PS.: Este texto é dedicado a Walter Jorge, colunista da Besta Fubana, de quem brotou uma conversa saudosa por meio dos comentários de uma de suas postagens na gazeta da bixiga lixa.


Responses

  1. vixe dudu q eu até chorei, q kg de emção q veia tão artística é essa???meu fio a lapidação do mundo em vc hein??to tao orgulhosinha,rsrsrs um xero

  2. Eduardo Bezerra, parabéns pelo excelente comentário. Sendo Pesquerista e lá tendo passado a infância e boa parte da adolescência, sua crônica traz de volta algumas lembranças da tão querida terra, quase me fez chorar ou será que chorei?
    Que sou eu – Meu nome é Gilmar Mathias e conheço vc. desde o nascimento, conheço seu pai, sua mãe, sua tia( que figura) e principalmente o saudoso tio e avôs. Vc tem razão, seu Luiz Badu era um homen de muita sabedoria. Estou feliz pelo seu sucesso, parabéns e um forte abraço.

  3. Que bom, Gilmar. Essa internet é uma coisa boa danada, guarda as lembranças da gente de uma maneira que o cérebro da gente nem conseguiria. Tenho lembrança sua com Lula, naquelas gaiatices intermináveis. Um grande abraço e passe sempre por aqui.

  4. Amigo Eduardo, você foi longe. Deu-me uma rasteira daquelas. Fiquei sem jeito. Emoção total. Mas nada é impossível para o pesqueirense. Você vem uma família que eu conheci e não fiquei suspreso com o que você escreve em relação à terra de seus ascendentes. Conheci seu LUIZ, na fábrica Rosa, onde trabalhei de 63 a 66. Já com o seu pai, tive pouca convivência. Ele era mais novo de que eu e cedinho, foi estudar na capital. Depois fixou residência em Taquaritinga, mas não esquecia a terrinha. Converso sempre com Zé Nunes e isto me faz lembrar de Lula, sereno e educado. Bernadete é minha amiga e juntamente com o esposo, acompanhava sempre as nossas rodas de choro na antiga Rosa. O que posso dizer é: MUITO OBRIGADO pela homenagem que me prestou. Vou imprimir para mostrar aos amigos com muito orgulho.

  5. Relembrando:
    Nós:-Vô, canta a cantiga do Ai.
    E ele dava um leve beliscão.
    Nós: AAAAAAAAAAAAAiiiiiiiiiiiiiiiiiiii…
    hehehehehehe…Era muito bom. E quantas e quantas vezes ele repetia isso.

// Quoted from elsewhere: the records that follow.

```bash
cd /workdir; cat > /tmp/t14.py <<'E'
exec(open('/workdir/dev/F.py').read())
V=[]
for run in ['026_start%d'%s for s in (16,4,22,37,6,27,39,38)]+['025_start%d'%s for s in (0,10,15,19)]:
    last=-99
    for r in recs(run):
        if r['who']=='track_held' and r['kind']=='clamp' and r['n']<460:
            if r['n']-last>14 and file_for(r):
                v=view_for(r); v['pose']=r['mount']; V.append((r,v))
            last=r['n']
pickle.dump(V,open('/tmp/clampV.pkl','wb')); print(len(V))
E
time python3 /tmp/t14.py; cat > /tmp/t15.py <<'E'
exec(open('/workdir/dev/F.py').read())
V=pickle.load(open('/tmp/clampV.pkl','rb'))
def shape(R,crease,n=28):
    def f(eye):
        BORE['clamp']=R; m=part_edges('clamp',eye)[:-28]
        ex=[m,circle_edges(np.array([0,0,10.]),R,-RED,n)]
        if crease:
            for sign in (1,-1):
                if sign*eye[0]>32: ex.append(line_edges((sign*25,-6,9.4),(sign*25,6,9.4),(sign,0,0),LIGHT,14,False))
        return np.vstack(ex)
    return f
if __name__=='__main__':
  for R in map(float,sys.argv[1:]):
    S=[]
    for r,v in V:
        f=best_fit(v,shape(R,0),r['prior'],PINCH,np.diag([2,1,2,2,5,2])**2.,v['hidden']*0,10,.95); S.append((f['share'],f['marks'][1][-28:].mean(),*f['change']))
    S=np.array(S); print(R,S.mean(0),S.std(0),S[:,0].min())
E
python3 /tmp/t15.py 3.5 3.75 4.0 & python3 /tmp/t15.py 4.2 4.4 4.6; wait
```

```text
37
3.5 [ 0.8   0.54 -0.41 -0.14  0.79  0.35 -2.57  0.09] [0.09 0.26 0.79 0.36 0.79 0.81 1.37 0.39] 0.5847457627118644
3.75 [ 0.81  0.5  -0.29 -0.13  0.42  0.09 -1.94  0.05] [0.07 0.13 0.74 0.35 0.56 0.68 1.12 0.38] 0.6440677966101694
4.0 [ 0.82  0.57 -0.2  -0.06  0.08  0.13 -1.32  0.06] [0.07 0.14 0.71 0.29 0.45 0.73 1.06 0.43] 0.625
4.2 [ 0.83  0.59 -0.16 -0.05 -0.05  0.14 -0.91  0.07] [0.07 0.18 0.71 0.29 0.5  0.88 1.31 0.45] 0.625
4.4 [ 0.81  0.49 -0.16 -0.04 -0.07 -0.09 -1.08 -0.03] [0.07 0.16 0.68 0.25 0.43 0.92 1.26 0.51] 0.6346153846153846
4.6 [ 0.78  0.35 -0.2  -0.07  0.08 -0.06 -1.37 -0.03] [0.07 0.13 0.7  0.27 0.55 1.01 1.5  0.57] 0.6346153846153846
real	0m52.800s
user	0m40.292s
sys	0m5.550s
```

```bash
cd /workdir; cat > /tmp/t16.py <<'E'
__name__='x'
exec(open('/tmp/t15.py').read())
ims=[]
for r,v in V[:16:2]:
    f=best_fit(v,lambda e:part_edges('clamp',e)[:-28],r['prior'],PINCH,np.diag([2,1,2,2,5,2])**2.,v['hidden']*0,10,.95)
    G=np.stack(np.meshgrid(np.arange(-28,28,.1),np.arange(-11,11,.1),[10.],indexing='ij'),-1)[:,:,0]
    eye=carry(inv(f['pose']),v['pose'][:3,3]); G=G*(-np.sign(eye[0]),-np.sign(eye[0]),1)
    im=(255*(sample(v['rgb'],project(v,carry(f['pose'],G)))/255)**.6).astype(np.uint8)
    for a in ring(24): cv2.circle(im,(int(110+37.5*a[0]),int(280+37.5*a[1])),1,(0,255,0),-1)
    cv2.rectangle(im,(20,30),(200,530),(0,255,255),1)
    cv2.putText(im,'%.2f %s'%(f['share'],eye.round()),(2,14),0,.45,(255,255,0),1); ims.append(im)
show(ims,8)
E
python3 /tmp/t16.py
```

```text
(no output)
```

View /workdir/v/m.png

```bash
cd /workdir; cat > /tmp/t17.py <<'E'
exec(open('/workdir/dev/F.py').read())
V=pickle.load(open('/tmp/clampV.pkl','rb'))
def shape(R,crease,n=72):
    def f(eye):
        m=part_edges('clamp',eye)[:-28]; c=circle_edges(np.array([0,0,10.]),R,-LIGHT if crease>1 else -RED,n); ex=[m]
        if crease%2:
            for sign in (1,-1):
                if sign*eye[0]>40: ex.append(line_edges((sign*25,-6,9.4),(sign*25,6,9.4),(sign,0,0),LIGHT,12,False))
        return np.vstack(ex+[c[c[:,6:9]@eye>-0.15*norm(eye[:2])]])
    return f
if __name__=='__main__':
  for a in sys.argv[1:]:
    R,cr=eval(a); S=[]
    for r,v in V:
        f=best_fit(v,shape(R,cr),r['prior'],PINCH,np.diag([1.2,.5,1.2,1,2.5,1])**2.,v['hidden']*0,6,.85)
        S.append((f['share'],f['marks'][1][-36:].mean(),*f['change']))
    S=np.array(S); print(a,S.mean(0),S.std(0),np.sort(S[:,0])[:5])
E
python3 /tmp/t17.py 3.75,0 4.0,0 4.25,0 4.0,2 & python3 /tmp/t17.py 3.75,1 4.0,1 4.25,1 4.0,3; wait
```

  6. Ah, e as siriguelas também. A gente ficava de boca amarga de tanta siriguela. Brincávamos com todos os brinquedos possíveis das casas josé araújo. Na praça da rosa a gente brincava tanto que ficava com a cabeça cheia de areia, nós pretos, ficávamos brancos. Minha tristeza foi perceber que as pessoas não ficam conosco eternamente, infelizmente o tempo passa, a gente cresce, as pessoas morrem. Mas saudade está aí pra que não esqueçamos desses momentos. Nós tivemos uma infância maravilhosa e pessoas maravilhosas ao nosso lado também.

  7. olá, estas palavras me deixaram com mais saudades de minha terra natal pois, foi como se estivesse vendo a minha infancia sendo revelada.
    hoje moro em Brasília sou confeiteiro e formado em História. Sempre que tenho tempo vou em Pesqueira ver meus amigos e parentes; olha que são muitos, e sua maioria é na Rebeira de Pão de Açucar e na Serra do Ororubá. Lá vivi os melhores dias de minha vida, mas não dava valor.
    obrigado por falar tão bem de nossa cidade

    • QUANTA SAUDADE GENTE, QUASE QUE MORRO POIS VIVI MUITOS ANOS EM POUCOS MINUTOS TENHO 70 ANOS MORO EM
      SÃO PAULO NASCÍ NA PEDRA REDONDA ME CRIEI NA PITANGA FALAR DA FABRICA ROSA,LUIZ BADÚ, DIRCEU DA MOTA VALENÇA,E SEU ZÉ CEZARIO MEU QUERIDO PAI E DA MINHA INFÂNCIA QUE SE FOI ,E RESTOU A SAUDADE DA PRAÇA DA
      ROSA UM GRANDE ABRAÇO A TODO O POVO DE PESQUEIRA
      DE ONDE SAI AOS VINTE ANOS DE IDADE QUERO DEIXAR UMA SINGELA HOMENAGEM A PROFESSORA DONA DIDIA DE SOUZA VALENÇA DO ANO DE 1954 NO SESI DA PITANGA
      LUIZ CEZARIODE SOUZA ( BULUCA)

      • ô, Luiz. Que bom ter proporcionado esta viagem pra você. É muito bom lembrar o passado e saber que a felicidade é possível só porque já a vivenciamos. Um grande abraço.